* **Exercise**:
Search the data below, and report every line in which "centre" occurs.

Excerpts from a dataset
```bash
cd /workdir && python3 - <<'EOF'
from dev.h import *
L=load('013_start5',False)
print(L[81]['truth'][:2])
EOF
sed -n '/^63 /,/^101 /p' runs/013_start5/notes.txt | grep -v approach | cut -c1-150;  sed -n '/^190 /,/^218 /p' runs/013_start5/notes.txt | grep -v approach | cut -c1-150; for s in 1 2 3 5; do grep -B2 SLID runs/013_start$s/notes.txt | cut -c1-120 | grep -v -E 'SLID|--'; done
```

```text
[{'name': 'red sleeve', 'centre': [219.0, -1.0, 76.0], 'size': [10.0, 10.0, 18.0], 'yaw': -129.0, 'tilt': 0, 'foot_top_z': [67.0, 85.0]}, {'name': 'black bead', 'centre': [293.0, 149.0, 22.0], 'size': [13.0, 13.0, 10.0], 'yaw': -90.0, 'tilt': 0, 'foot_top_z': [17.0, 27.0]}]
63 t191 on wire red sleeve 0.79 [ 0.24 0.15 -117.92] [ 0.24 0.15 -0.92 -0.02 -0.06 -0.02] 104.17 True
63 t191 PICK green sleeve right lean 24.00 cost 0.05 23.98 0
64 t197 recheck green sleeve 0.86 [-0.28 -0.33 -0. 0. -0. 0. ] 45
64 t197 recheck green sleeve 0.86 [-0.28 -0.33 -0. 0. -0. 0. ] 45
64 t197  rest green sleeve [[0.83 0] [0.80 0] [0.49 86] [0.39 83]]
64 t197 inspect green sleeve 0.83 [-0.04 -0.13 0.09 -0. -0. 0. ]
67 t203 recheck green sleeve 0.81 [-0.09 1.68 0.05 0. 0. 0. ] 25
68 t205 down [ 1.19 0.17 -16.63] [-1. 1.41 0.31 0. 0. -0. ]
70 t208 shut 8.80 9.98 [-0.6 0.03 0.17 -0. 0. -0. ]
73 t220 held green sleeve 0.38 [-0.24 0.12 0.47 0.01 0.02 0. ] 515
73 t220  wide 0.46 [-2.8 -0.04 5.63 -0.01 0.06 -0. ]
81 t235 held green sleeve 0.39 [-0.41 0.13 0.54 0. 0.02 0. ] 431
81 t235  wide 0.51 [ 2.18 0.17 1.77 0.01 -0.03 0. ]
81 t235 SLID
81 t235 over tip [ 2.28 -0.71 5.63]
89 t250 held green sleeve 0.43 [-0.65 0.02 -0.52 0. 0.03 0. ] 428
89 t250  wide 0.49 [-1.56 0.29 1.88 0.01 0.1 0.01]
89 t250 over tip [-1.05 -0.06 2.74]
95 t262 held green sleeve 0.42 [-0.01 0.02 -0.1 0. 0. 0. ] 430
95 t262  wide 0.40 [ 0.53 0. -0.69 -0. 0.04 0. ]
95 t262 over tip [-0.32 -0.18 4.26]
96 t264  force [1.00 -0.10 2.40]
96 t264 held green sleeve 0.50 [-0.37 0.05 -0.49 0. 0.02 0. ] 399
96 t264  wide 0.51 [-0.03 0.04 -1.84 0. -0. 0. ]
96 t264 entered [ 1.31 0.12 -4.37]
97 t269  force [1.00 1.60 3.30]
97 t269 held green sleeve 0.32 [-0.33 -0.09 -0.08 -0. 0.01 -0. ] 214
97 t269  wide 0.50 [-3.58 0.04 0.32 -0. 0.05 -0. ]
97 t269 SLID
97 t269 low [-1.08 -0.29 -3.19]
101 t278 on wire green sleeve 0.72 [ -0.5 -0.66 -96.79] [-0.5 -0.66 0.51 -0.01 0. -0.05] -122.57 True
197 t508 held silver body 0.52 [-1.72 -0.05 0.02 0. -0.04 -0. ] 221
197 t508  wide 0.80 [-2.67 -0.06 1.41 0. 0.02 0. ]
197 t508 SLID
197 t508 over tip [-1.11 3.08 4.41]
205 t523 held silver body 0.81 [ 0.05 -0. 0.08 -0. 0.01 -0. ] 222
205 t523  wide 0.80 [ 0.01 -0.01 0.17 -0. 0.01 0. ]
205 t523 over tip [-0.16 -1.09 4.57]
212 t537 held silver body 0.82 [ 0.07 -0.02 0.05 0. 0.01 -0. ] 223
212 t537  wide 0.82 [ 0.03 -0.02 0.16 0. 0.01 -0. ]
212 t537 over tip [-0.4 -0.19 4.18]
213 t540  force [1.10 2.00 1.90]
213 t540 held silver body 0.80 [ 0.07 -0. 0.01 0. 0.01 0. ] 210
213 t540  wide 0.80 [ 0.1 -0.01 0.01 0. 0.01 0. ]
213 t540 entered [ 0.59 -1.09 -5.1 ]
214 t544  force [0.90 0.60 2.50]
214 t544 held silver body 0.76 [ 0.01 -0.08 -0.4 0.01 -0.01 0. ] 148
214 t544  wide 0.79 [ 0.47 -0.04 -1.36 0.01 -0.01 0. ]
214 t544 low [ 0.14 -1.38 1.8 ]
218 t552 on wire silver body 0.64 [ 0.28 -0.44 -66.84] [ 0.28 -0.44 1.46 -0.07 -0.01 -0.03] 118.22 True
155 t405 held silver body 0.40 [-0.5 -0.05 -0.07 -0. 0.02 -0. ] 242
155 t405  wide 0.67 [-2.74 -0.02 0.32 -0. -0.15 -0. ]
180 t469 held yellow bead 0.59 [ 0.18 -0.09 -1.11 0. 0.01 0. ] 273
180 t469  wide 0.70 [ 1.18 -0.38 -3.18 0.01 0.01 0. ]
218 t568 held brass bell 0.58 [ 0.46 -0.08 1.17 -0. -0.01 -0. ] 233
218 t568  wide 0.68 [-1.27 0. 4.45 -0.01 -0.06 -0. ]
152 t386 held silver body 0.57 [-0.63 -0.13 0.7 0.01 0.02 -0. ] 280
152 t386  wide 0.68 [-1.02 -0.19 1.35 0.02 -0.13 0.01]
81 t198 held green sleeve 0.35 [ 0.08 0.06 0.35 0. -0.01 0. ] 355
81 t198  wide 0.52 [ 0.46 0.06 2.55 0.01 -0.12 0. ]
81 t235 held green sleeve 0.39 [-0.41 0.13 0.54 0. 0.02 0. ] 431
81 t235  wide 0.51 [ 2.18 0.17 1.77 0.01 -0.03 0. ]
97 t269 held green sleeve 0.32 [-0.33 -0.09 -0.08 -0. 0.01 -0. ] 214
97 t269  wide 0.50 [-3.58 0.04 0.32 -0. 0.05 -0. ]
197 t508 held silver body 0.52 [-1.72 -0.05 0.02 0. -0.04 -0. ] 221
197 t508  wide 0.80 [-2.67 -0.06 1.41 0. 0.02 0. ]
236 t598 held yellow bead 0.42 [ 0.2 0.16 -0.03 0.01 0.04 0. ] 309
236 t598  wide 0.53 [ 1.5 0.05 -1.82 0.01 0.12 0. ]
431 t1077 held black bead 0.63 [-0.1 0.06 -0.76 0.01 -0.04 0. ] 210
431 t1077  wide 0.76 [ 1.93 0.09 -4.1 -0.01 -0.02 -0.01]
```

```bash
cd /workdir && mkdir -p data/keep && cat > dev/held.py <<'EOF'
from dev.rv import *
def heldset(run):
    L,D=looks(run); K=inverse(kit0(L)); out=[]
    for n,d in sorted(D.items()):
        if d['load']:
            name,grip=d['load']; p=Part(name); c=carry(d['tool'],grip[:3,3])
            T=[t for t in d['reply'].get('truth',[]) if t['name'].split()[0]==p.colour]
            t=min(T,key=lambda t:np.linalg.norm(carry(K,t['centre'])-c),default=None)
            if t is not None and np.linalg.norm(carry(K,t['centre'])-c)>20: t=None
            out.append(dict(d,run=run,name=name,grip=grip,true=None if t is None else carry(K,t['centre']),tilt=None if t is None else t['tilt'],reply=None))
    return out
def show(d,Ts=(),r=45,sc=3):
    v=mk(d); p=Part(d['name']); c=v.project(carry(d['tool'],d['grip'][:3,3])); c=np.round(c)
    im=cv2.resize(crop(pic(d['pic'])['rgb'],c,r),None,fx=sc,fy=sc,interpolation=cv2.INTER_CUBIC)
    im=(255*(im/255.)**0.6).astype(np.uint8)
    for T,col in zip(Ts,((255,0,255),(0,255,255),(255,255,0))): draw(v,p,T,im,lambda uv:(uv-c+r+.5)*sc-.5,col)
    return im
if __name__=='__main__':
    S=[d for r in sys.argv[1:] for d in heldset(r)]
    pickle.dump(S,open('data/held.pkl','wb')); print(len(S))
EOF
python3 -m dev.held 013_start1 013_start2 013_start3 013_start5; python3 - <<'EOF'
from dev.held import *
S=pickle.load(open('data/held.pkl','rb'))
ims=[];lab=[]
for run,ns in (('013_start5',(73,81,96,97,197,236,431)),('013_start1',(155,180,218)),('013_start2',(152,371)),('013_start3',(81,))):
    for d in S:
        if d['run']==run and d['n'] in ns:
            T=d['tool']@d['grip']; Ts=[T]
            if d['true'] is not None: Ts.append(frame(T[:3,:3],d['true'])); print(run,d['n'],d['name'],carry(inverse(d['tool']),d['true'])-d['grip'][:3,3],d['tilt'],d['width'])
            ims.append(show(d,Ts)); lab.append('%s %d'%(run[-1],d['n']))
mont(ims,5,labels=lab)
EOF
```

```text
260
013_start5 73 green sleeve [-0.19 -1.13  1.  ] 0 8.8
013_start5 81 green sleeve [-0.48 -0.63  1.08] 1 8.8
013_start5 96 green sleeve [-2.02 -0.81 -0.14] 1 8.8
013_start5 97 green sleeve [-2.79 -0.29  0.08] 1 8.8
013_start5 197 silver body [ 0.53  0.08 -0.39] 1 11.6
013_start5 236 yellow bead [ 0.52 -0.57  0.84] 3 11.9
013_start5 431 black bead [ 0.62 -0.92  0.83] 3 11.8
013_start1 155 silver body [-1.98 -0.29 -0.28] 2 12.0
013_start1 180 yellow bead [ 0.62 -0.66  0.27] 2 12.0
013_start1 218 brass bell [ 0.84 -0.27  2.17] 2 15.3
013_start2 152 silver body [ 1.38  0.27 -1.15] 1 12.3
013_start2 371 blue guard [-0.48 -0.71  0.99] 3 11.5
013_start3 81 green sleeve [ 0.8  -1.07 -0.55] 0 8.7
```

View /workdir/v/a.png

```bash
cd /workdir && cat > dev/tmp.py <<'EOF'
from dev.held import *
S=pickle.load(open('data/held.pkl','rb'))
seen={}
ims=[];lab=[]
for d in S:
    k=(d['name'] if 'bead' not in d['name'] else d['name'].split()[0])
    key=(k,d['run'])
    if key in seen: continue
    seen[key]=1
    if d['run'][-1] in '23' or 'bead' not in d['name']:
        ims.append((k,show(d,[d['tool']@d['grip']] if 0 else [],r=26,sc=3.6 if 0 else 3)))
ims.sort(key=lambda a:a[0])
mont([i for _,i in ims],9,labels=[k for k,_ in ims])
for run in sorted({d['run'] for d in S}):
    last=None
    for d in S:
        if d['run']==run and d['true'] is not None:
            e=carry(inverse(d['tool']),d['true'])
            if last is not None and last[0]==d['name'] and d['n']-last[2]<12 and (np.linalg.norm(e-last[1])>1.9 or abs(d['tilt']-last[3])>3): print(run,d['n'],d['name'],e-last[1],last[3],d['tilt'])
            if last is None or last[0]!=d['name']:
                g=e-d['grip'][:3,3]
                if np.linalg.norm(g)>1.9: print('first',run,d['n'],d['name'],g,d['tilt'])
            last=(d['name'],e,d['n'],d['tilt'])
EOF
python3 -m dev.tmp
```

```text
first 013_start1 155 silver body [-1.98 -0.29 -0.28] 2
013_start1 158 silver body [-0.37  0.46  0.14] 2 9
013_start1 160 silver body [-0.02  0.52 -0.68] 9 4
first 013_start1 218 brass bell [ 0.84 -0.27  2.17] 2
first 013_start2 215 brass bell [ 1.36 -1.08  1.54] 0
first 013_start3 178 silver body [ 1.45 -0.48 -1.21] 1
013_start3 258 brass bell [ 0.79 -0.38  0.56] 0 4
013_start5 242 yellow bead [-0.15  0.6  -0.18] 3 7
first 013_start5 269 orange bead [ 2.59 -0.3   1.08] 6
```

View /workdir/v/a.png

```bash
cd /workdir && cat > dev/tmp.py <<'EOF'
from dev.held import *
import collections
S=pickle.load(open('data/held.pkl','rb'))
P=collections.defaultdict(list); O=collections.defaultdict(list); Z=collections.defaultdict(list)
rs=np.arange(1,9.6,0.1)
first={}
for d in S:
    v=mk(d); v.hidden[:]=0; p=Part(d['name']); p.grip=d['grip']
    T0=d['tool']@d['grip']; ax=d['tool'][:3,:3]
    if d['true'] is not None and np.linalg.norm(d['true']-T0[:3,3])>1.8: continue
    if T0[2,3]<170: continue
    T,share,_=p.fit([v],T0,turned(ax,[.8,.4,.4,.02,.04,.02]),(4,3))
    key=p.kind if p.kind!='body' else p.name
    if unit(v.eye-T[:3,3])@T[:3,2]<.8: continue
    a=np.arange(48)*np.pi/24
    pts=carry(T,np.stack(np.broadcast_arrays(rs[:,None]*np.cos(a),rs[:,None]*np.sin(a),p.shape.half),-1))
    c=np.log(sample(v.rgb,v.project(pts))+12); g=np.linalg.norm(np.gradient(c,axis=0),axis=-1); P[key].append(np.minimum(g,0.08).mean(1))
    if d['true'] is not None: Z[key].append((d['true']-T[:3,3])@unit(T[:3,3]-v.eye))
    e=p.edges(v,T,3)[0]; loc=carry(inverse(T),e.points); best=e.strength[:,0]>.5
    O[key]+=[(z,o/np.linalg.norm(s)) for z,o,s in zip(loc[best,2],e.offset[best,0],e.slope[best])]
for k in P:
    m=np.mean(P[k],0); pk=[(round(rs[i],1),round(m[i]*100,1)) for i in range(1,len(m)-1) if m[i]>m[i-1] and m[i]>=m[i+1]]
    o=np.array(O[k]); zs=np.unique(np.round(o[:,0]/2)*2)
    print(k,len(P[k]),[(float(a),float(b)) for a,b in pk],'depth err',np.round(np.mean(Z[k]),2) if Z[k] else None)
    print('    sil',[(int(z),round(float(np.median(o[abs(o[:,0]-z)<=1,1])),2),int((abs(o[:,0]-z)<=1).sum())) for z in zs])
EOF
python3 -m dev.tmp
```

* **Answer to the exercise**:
[{'name': 'red sleeve', 'centre': [219.0, -1.0, 76.0], 'size': [10.0, 10.0, 18.0], 'yaw': -129.0, 'tilt': 0, 'foot_top_z': [67.0, 85.0]}, {'name': 'black bead', 'centre': [293.0, 149.0, 22.0], 'size': [13.0, 13.0, 10.0], 'yaw': -90.0, 'tilt': 0, 'foot_top_z': [17.0, 27.0]}]
            t=min(T,key=lambda t:np.linalg.norm(carry(K,t['centre'])-c),default=None)
            if t is not None and np.linalg.norm(carry(K,t['centre'])-c)>20: t=None
            out.append(dict(d,run=run,name=name,grip=grip,true=None if t is None else carry(K,t['centre']),tilt=None if t is None else t['tilt'],reply=None))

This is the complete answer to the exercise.